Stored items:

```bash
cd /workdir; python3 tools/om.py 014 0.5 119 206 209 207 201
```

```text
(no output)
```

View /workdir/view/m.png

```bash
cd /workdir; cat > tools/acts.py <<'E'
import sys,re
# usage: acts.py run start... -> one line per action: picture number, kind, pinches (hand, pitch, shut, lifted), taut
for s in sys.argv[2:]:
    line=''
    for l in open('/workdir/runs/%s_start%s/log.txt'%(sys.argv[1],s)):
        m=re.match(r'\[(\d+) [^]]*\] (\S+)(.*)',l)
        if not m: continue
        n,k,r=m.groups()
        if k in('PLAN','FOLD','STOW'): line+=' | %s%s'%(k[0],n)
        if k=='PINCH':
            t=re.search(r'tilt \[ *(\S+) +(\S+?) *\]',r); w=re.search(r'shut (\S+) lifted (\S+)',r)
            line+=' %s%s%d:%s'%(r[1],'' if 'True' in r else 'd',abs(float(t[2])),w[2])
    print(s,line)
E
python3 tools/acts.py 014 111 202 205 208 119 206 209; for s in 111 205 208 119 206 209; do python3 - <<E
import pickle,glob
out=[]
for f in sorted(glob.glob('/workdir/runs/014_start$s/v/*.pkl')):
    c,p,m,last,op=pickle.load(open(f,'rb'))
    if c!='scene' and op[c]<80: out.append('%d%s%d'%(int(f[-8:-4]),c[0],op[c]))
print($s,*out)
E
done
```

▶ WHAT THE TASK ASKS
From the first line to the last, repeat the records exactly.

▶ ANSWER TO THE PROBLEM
```bash
cd /workdir; python3 tools/om.py 014 0.5 119 206 209 207 201
```

```text
(no output)
```

View /workdir/view/m.png

```bash
cd /workdir; cat > tools/acts.py <<'E'
import sys,re
# usage: acts.py run start... -> one line per action: picture number, kind, pinches (hand, pitch, shut, lifted), taut
for s in sys.argv[2:]:
    line=''
    for l in open('/workdir/runs/%s_start%s/log.txt'%(sys.argv[1],s)):
        m=re.match(r'\[(\d+) [^]]*\] (\S+)(.*)',l)
        if not m: continue
        n,k,r=m.groups()
        if k in('PLAN','FOLD','STOW'): line+=' | %s%s'%(k[0],n)
        if k=='PINCH':
            t=re.search(r'tilt \[ *(\S+) +(\S+?) *\]',r); w=re.search(r'shut (\S+) lifted (\S+)',r)
            line+=' %s%s%d:%s'%(r[1],'' if 'True' in r else 'd',abs(float(t[2])),w[2])
    print(s,line)
E
python3 tools/acts.py 014 111 202 205 208 119 206 209; for s in 111 205 208 119 206 209; do python3 - <<E
import pickle,glob
out=[]
for f in sorted(glob.glob('/workdir/runs/014_start$s/v/*.pkl')):
    c,p,m,last,op=pickle.load(open(f,'rb'))
    if c!='scene' and op[c]<80: out.append('%d%s%d'%(int(f[-8:-4]),c[0],op[c]))
print($s,*out)
E
done
```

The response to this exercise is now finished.